Unlike the West and Asia where families may cremate the dead, Africans most often spend weeks or months to plan the funeral and have the physical presence of the deceased for final funeral rites. Because of that, people have decided to postpone their funeral activities; a development that is in itself a looming catastrophe, that could sooner or later hit African communities adversely. Mortuaries would be jam-packed with corpses. The sad part of it is that, Royals in most African settings are not buried as ordinary individuals and in most cases such funeral rites are crowded with people from different ages and backgrounds. This should propel discussions on how to handle royal deaths during this period. People would be faced with two options: to bury the royal privately or keep the mortal remains until further notice. Also, around burial rites lingers security issues such as leadership transition/coronations that sometimes turn out to be violent.

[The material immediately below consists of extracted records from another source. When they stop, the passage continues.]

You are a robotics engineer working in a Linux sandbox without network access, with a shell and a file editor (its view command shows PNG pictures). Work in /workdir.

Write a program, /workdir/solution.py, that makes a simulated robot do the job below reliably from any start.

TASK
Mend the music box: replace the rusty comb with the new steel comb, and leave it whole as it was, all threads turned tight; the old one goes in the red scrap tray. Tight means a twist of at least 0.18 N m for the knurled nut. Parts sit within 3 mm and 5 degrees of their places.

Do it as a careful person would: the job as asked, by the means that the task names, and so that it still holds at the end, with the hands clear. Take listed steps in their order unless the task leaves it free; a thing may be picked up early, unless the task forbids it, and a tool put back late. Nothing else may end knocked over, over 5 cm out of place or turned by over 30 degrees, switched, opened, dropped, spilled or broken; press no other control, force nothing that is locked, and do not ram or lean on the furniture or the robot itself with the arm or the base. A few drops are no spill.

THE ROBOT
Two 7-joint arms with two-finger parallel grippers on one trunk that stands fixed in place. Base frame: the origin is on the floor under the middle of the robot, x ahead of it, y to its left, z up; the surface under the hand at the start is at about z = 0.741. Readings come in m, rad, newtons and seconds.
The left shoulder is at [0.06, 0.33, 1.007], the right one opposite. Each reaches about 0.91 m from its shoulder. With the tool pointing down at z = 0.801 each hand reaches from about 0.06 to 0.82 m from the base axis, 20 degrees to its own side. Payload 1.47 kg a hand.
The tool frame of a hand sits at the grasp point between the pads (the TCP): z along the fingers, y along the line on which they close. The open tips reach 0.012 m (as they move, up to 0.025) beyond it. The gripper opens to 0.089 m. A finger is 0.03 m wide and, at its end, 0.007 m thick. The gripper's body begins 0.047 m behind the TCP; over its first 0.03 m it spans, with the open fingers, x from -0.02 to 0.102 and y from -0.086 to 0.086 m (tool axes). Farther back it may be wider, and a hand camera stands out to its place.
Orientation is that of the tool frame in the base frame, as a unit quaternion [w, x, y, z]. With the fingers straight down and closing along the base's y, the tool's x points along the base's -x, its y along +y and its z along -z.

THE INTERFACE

Unlike in other places, except the royals, such terminologies as “Private Burial” are alien to many traditions and societies in Africa. A segment of life seems to revolve around funerals, especially in royal settings. Come to think of it, the catering, the textile and the transport industries, breweries would all be impaired without funerals rites and celebration of life as fashionably called. While some may postpone their marriages so they make it big after the pandemic, others would take the opportunity to make their marriages less populated and thus, less expensive. It has never profited the couples to engage in expensive marriage celebration and start family life in deficit.